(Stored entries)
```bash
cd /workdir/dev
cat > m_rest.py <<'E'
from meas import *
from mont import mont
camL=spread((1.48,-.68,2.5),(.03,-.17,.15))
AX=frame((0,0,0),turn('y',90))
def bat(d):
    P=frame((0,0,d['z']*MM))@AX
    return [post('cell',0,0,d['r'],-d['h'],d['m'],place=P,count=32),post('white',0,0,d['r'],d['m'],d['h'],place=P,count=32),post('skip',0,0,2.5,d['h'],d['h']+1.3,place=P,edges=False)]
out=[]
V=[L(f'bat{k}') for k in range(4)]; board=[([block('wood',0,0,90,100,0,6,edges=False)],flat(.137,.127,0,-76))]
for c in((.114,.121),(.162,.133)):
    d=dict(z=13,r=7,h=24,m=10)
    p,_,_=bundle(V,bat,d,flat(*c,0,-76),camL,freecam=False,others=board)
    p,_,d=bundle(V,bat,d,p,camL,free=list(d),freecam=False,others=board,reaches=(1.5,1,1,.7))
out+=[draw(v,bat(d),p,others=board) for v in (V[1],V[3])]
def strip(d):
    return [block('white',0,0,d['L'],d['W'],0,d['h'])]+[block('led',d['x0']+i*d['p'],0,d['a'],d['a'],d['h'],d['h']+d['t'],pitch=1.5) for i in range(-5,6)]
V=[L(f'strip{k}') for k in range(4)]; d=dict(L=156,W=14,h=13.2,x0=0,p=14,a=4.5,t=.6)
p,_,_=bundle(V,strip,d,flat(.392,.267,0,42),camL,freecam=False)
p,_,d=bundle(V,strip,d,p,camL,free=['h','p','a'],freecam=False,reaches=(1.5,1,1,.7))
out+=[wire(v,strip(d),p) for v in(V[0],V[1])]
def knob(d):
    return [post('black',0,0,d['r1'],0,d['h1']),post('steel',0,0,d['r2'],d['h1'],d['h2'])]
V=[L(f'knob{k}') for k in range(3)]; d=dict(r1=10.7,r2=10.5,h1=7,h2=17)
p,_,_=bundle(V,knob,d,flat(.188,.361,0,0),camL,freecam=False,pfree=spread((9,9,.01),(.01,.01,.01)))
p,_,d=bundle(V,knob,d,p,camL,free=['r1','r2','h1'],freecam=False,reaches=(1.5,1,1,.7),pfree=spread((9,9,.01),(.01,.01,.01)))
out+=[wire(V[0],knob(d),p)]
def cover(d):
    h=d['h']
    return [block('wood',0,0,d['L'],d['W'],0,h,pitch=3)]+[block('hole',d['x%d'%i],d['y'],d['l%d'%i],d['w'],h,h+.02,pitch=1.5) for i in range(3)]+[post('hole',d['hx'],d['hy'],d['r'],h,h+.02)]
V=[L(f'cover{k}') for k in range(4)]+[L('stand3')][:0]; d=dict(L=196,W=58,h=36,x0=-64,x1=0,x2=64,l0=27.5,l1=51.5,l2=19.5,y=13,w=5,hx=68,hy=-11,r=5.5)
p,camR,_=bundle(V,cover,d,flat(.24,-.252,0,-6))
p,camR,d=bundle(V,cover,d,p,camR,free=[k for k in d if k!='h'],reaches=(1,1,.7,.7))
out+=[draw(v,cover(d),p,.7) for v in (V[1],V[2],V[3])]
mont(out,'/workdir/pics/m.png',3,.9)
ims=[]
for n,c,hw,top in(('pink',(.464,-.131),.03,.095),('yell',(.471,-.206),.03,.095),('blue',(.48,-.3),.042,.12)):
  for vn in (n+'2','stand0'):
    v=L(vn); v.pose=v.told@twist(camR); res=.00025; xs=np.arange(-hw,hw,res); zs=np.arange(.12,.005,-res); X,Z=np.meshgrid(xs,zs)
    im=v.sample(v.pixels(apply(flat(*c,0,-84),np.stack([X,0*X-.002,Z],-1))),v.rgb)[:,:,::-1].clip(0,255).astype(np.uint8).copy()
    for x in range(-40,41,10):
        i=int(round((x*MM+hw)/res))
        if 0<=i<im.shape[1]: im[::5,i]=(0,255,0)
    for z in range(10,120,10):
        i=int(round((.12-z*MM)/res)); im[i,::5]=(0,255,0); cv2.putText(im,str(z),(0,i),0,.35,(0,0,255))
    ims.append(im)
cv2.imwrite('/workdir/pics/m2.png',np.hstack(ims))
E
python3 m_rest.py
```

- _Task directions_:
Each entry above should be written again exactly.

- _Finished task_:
```bash
cd /workdir/dev
cat > m_rest.py <<'E'
from meas import *
from mont import mont
camL=spread((1.48,-.68,2.5),(.03,-.17,.15))
AX=frame((0,0,0),turn('y',90))
def bat(d):
    P=frame((0,0,d['z']*MM))@AX
    return [post('cell',0,0,d['r'],-d['h'],d['m'],place=P,count=32),post('white',0,0,d['r'],d['m'],d['h'],place=P,count=32),post('skip',0,0,2.5,d['h'],d['h']+1.3,place=P,edges=False)]
out=[]
V=[L(f'bat{k}') for k in range(4)]; board=[([block('wood',0,0,90,100,0,6,edges=False)],flat(.137,.127,0,-76))]
for c in((.114,.121),(.162,.133)):
    d=dict(z=13,r=7,h=24,m=10)
    p,_,_=bundle(V,bat,d,flat(*c,0,-76),camL,freecam=False,others=board)
    p,_,d=bundle(V,bat,d,p,camL,free=list(d),freecam=False,others=board,reaches=(1.5,1,1,.7))
out+=[draw(v,bat(d),p,others=board) for v in (V[1],V[3])]
def strip(d):
    return [block('white',0,0,d['L'],d['W'],0,d['h'])]+[block('led',d['x0']+i*d['p'],0,d['a'],d['a'],d['h'],d['h']+d['t'],pitch=1.5) for i in range(-5,6)]
V=[L(f'strip{k}') for k in range(4)]; d=dict(L=156,W=14,h=13.2,x0=0,p=14,a=4.5,t=.6)
p,_,_=bundle(V,strip,d,flat(.392,.267,0,42),camL,freecam=False)
p,_,d=bundle(V,strip,d,p,camL,free=['h','p','a'],freecam=False,reaches=(1.5,1,1,.7))
out+=[wire(v,strip(d),p) for v in(V[0],V[1])]
def knob(d):
    return [post('black',0,0,d['r1'],0,d['h1']),post('steel',0,0,d['r2'],d['h1'],d['h2'])]
V=[L(f'knob{k}') for k in range(3)]; d=dict(r1=10.7,r2=10.5,h1=7,h2=17)
p,_,_=bundle(V,knob,d,flat(.188,.361,0,0),camL,freecam=False,pfree=spread((9,9,.01),(.01,.01,.01)))
p,_,d=bundle(V,knob,d,p,camL,free=['r1','r2','h1'],freecam=False,reaches=(1.5,1,1,.7),pfree=spread((9,9,.01),(.01,.01,.01)))
out+=[wire(V[0],knob(d),p)]
def cover(d):
    h=d['h']
    return [block('wood',0,0,d['L'],d['W'],0,h,pitch=3)]+[block('hole',d['x%d'%i],d['y'],d['l%d'%i],d['w'],h,h+.02,pitch=1.5) for i in range(3)]+[post('hole',d['hx'],d['hy'],d['r'],h,h+.02)]
V=[L(f'cover{k}') for k in range(4)]+[L('stand3')][:0]; d=dict(L=196,W=58,h=36,x0=-64,x1=0,x2=64,l0=27.5,l1=51.5,l2=19.5,y=13,w=5,hx=68,hy=-11,r=5.5)
p,camR,_=bundle(V,cover,d,flat(.24,-.252,0,-6))
p,camR,d=bundle(V,cover,d,p,camR,free=[k for k in d if k!='h'],reaches=(1,1,.7,.7))
out+=[draw(v,cover(d),p,.7) for v in (V[1],V[2],V[3])]
mont(out,'/workdir/pics/m.png',3,.9)
ims=[]
for n,c,hw,top in(('pink',(.464,-.131),.03,.095),('yell',(.471,-.206),.03,.095),('blue',(.48,-.3),.042,.12)):
  for vn in (n+'2','stand0'):
    v=L(vn); v.pose=v.told@twist(camR); res=.00025; xs=np.arange(-hw,hw,res); zs=np.arange(.12,.005,-res); X,Z=np.meshgrid(xs,zs)
    im=v.sample(v.pixels(apply(flat(*c,0,-84),np.stack([X,0*X-.002,Z],-1))),v.rgb)[:,:,::-1].clip(0,255).astype(np.uint8).copy()
    for x in range(-40,41,10):
        i=int(round((x*MM+hw)/res))
        if 0<=i<im.shape[1]: im[::5,i]=(0,255,0)
    for z in range(10,120,10):
        i=int(round((.12-z*MM)/res)); im[i,::5]=(0,255,0); cv2.putText(im,str(z),(0,i),0,.35,(0,0,255))
    ims.append(im)
cv2.imwrite('/workdir/pics/m2.png',np.hstack(ims))
E
python3 m_rest.py
```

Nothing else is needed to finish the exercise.